Das alles hatte sich erst geändert, nachdem Tobias geheiratet und Julia das Studium begonnen hatte. Für ein schreiendes Baby hatte Frau Antonie ›einfach nicht mehr die Nerven‹ gehabt, Karstens Marion hatte sie noch nie leiden können, und Julias Hippiefreund hatte wegen seines 30 Zentimeter langen Zopfes von vornherein Hausverbot bekommen.

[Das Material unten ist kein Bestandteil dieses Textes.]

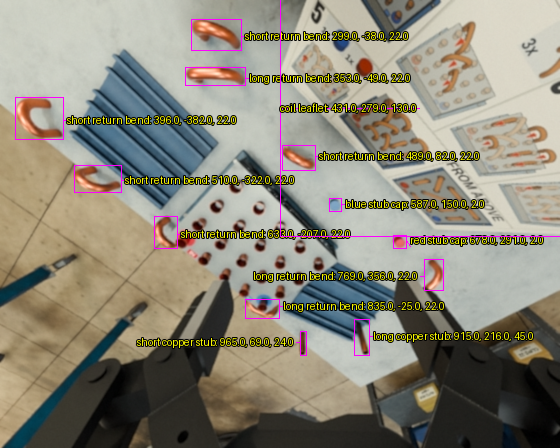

Es wurde zwar immer noch gemeinsam Weihnachten gefeiert, aber nun nicht mehr in der Lohengrinstraße bei Toni und Ernst, sondern zwei Ecken weiter im Nibelungenweg Nr. 5. Und seitdem trauerte Tinchen der gedämpft-feierlichen Atmosphäre im Elternhaus nach, dem festlich gedeckten Tisch und sogar Frau Antonies Pfefferkuchen-Karpfen, der ihr zwar nie so richtig geschmeckt hatte, den sie aber wenigstens nicht selber hatte zubereiten müssen. Seit etlichen Jahren fielen nämlich alle bei
ihr
ein, und statt am frühen Nachmittag die Geschenke einpacken und sich dann in aller Ruhe umziehen zu können, stand sie um sechs Uhr noch in der Küche, rührte die letzte Fondue-Soße an und jagte Florian durch die Nachbarschaft, weil die Brennpaste nicht reichen würde oder, wie letztes Jahr, im ganzen Haus kein Korkenzieher zu finden war, obwohl sie mindestens drei Stück besaßen. Karpfen oder überhaupt ein Drei-Gänge-Menü gab's bei ihr nicht, viel zu viel Aufwand und ohnehin nichts für die Kinder. Zwar hatte sich Frau Antonie ein paar Jahre lang angeboten, Tinchen bei den Vorbereitungen zu helfen, doch das hatte sich auf eine ›anständige Mahlzeit‹ bezogen und nicht auf diese ›neumodischen Fondues, bei denen man sich hungrig ißt‹. Was Frau Antonie allerdings nicht daran hinderte, sich an jedem Heiligen Abend Punkt achtzehn Uhr von ihrem Schwiegersohn abholen zu lassen, denn »Weihnachten ist doch nur dort richtig schön, wo auch Kinder sind«. Daß sie noch vor der Bescherung diese ›kleinen Ungeheuer‹ am liebsten für den Rest des Tages in die Toilette gesperrt hätte, schien sie regelmäßig zu vergessen.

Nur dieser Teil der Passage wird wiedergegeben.